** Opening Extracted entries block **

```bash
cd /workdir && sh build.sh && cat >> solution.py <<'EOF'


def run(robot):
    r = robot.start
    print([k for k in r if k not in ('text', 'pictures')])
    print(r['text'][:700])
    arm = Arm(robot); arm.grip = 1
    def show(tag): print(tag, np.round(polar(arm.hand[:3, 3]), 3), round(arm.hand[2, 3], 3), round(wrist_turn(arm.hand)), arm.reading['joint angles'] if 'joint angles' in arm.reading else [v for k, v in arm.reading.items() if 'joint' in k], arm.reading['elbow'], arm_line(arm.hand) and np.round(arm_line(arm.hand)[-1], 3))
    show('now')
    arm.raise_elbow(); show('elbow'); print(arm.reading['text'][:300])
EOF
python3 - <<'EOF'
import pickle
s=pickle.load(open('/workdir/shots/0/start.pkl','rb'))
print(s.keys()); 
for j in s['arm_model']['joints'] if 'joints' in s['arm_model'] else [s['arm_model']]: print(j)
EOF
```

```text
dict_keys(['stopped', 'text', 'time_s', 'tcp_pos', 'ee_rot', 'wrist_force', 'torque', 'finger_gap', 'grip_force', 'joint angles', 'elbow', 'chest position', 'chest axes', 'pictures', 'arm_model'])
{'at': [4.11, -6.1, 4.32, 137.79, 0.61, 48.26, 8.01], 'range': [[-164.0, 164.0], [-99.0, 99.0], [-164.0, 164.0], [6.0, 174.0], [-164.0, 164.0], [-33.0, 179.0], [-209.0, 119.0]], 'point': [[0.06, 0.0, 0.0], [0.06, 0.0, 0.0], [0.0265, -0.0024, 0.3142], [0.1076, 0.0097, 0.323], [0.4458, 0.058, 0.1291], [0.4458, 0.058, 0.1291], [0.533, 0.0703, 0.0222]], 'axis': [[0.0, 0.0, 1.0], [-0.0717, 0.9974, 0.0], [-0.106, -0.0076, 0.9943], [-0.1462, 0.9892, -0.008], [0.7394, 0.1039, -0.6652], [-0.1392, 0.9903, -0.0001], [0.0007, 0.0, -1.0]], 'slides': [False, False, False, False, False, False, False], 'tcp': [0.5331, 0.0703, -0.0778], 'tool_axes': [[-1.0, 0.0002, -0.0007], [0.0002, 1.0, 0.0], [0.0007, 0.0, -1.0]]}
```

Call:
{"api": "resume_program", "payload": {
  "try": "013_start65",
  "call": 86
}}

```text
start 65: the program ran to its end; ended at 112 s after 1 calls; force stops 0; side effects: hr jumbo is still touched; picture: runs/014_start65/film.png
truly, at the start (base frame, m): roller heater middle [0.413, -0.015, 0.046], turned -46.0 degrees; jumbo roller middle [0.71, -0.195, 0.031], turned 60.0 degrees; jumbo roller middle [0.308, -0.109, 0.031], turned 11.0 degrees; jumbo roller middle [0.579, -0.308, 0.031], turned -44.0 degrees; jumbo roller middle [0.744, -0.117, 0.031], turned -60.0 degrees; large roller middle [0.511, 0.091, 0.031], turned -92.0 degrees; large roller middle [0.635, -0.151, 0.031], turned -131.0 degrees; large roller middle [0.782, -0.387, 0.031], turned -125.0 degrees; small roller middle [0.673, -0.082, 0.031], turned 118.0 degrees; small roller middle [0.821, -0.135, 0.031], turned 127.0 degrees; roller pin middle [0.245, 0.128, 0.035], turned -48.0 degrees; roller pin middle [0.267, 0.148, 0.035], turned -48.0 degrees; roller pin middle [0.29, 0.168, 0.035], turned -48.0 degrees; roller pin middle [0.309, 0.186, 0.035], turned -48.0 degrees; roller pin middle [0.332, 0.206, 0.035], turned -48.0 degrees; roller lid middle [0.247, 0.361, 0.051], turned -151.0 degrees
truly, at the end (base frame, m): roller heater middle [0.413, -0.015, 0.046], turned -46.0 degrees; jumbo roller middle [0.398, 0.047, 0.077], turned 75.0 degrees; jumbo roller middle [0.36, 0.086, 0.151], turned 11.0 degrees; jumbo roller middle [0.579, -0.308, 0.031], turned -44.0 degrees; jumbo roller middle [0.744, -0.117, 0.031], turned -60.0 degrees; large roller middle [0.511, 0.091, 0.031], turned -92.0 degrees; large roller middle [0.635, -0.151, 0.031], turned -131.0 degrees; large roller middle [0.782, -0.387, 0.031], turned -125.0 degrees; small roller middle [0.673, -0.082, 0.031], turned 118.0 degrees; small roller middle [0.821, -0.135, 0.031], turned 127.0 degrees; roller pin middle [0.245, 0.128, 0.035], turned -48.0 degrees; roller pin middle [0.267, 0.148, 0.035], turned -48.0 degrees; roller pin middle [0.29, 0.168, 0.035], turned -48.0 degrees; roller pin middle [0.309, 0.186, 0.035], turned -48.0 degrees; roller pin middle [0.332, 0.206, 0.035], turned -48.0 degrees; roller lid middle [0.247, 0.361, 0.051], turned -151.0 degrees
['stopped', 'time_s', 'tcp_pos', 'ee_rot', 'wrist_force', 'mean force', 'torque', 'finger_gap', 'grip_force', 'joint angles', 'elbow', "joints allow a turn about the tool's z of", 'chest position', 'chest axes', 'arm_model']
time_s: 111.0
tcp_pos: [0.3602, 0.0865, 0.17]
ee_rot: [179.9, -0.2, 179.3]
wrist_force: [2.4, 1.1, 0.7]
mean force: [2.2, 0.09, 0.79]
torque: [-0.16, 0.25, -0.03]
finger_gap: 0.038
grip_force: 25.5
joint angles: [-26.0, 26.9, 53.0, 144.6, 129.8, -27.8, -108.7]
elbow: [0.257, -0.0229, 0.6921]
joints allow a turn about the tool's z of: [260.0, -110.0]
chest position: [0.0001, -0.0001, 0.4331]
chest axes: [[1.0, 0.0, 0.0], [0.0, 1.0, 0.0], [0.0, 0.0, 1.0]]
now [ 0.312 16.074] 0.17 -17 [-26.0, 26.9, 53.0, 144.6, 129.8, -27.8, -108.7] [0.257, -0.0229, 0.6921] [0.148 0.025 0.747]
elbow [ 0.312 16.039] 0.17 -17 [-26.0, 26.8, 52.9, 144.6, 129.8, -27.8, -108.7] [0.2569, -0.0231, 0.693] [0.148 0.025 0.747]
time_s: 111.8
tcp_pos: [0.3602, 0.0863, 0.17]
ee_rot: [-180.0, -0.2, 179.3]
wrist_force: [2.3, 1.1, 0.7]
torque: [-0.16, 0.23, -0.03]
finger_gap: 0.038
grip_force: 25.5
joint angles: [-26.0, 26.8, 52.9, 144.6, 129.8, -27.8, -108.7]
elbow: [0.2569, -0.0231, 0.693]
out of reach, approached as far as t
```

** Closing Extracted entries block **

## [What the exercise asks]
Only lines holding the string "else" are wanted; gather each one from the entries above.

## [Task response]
    def show(tag): print(tag, np.round(polar(arm.hand[:3, 3]), 3), round(arm.hand[2, 3], 3), round(wrist_turn(arm.hand)), arm.reading['joint angles'] if 'joint angles' in arm.reading else [v for k, v in arm.reading.items() if 'joint' in k], arm.reading['elbow'], arm_line(arm.hand) and np.round(arm_line(arm.hand)[-1], 3))
for j in s['arm_model']['joints'] if 'joints' in s['arm_model'] else [s['arm_model']]: print(j)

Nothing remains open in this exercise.